Page weight is the fundamental constraint on load performance for users on slow or metered connections. No amount of rendering optimization can overcome the physics of downloading large amounts of data over a limited connection. Users on mobile data plans pay for every byte — a 5MB page costs real money in many countries. Lighter pages also consume less device memory, less battery (fewer bytes to decompress and process), and are more resilient to network interruptions. Google and other performance-focused organizations recommend a total page weight budget as a first-line defense against performance regression.

Who is affected?

All websites benefit from monitoring page weight, but media-heavy sites (news, e-commerce, portfolios), sites targeting users in emerging markets with limited bandwidth, and mobile-first applications are most impacted. Sites that have grown organically over years tend to accumulate weight as new features, libraries, and assets are added without removing old ones.

Where does this apply?

Chrome DevTools Network panel shows the total transferred size at the bottom of the panel. Break down weight by resource type using the filter buttons (JS, CSS, Img, Font, Doc, Other). The largest resource type is usually images (50%+), followed by JavaScript (30%+). Look at both the compressed transfer size (what's downloaded) and the uncompressed resource size (what the browser processes).

How to fix it

Set a performance budget for total page weight — a common target is 500KB compressed for the critical path, 1.5MB total.
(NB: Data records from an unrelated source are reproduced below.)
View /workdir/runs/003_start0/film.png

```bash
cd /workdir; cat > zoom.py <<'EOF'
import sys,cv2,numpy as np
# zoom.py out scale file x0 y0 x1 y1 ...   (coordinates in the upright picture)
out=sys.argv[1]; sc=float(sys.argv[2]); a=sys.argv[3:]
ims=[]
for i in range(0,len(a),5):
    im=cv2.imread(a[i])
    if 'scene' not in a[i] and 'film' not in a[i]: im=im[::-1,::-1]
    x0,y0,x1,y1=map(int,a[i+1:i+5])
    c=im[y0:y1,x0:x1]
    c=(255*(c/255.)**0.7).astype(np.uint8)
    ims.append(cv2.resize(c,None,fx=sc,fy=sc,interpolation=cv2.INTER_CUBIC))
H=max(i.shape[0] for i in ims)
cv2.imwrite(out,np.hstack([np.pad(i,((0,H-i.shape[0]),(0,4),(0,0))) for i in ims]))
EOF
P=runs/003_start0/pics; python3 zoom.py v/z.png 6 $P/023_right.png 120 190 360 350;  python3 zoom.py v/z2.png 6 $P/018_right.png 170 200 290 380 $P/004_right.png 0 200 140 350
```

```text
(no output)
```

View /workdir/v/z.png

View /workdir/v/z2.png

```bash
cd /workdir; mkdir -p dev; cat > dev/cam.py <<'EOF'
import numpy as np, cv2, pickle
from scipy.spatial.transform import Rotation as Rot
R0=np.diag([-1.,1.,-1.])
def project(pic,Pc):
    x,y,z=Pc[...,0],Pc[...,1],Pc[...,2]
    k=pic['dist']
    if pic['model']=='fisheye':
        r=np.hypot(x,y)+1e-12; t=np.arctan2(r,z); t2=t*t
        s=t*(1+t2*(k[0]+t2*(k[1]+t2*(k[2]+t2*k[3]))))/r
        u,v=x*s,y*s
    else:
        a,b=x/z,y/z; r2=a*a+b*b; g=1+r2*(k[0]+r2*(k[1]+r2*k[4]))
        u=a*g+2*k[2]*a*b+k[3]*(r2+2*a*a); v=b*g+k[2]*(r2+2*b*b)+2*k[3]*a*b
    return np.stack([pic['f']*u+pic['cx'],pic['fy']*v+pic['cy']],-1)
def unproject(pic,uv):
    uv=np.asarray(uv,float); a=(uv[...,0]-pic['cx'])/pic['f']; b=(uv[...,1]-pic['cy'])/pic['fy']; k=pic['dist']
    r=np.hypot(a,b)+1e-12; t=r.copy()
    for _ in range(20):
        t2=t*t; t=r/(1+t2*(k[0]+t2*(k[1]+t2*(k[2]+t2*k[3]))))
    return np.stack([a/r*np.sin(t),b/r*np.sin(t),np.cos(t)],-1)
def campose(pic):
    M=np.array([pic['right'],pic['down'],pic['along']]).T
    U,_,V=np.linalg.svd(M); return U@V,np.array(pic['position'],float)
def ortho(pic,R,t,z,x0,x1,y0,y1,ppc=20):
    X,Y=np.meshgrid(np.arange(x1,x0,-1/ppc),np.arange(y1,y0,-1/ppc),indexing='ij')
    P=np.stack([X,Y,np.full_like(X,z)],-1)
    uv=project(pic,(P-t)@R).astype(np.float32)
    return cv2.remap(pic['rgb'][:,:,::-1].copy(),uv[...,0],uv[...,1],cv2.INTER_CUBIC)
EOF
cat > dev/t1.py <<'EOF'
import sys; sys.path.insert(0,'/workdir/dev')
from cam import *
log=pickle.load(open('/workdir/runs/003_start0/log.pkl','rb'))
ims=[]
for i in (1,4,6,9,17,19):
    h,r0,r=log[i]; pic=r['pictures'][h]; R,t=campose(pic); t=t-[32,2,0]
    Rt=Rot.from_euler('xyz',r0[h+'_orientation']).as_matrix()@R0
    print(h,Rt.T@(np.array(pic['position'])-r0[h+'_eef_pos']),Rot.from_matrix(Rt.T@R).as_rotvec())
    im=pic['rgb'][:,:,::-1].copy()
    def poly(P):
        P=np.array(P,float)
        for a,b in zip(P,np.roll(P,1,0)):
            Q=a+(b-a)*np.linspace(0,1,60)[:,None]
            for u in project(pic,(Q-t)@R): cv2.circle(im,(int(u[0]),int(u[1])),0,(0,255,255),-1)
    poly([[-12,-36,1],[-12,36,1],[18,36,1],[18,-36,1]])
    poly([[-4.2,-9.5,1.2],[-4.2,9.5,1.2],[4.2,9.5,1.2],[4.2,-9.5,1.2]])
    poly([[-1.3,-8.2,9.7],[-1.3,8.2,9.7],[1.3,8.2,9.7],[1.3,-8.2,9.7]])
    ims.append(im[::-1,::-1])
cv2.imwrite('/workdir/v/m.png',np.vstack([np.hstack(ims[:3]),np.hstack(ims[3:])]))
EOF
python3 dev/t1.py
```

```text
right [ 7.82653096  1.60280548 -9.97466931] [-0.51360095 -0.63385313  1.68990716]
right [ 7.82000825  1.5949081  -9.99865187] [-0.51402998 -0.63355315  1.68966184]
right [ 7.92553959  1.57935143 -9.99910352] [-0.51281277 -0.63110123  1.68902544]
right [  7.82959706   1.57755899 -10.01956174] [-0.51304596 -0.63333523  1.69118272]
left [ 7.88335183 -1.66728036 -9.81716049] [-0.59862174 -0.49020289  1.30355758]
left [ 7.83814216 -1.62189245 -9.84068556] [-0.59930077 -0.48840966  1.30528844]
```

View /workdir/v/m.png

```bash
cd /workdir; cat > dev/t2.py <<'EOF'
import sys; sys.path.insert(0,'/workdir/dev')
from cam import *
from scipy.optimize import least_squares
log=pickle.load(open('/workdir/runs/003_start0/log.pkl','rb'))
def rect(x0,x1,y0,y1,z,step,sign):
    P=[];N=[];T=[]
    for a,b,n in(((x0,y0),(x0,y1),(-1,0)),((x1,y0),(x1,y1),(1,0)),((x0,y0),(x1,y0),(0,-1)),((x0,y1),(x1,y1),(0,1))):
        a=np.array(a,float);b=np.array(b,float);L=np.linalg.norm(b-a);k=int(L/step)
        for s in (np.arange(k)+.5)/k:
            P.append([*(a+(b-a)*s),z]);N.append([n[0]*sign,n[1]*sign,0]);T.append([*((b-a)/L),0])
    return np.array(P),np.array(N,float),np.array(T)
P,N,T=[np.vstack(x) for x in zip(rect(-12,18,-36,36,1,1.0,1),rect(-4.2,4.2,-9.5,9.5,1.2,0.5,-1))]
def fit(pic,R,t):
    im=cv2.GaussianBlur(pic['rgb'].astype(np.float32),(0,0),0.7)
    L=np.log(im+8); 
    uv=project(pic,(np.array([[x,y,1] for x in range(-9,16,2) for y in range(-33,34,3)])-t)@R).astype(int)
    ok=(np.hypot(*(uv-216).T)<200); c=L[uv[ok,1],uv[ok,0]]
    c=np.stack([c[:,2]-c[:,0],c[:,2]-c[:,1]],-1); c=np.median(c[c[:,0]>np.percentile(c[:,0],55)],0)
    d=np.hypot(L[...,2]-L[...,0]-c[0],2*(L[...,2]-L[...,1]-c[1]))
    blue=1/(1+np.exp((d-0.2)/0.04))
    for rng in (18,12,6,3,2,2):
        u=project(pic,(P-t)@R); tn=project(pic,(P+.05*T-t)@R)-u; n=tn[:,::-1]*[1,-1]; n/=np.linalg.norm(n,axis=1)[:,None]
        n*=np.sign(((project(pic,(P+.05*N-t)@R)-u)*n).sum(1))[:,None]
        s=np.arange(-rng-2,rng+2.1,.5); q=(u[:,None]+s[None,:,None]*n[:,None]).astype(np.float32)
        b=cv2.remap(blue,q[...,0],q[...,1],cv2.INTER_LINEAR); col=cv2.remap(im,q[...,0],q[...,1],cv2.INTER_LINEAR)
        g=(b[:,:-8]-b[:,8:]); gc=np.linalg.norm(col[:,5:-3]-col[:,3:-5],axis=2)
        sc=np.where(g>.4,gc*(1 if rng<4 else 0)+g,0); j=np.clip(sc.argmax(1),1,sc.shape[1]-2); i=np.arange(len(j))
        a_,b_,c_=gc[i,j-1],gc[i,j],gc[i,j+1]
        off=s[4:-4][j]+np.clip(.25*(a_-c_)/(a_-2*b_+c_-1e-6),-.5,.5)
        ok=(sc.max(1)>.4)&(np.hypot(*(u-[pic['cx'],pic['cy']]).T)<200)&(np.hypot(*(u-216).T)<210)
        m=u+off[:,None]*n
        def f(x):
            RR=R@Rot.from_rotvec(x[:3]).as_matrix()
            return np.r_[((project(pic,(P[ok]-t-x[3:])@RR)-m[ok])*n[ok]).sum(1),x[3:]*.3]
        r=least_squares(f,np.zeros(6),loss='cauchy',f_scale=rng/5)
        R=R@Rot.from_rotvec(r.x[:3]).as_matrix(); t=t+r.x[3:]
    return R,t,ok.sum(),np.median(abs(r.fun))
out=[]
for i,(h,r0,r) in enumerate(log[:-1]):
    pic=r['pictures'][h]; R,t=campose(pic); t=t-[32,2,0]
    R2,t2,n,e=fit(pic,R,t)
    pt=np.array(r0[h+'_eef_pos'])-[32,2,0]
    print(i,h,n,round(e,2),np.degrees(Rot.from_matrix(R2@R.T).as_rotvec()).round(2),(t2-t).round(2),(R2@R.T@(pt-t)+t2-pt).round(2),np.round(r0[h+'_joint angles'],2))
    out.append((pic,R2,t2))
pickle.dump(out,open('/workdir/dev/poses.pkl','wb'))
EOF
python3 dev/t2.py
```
Implement the budget in CI/CD using Lighthouse CI or `bundlesize`. Enforce a performance budget in Lighthouse CI:
json
{
  "ci": {
    "assert": {
      "assertions": {
        "total-byte-weight": ["error", { "maxNumericValue": 1572864 }],
        "resource-summary:script:size": ["warn", { "maxNumericValue": 524288 }]
      }
    }
  }
}
Serve a lite experience on slow connections:
js
if (navigator.connection?.saveData || navigator.connection?.effectiveType === '2g') {
  loadLiteVersion();
} else {
  loadFullVersion();
}
Attack the largest resource types first: optimize and convert images to WebP/AVIF, code-split and tree-shake JavaScript, purge unused CSS, and subset or remove custom fonts. Use `<link rel="preload">` for critical resources and `loading="lazy"` for below-the-fold images. Self-host third-party resources when possible to reduce connection overhead. Review and remove unused npm dependencies with `depcheck`.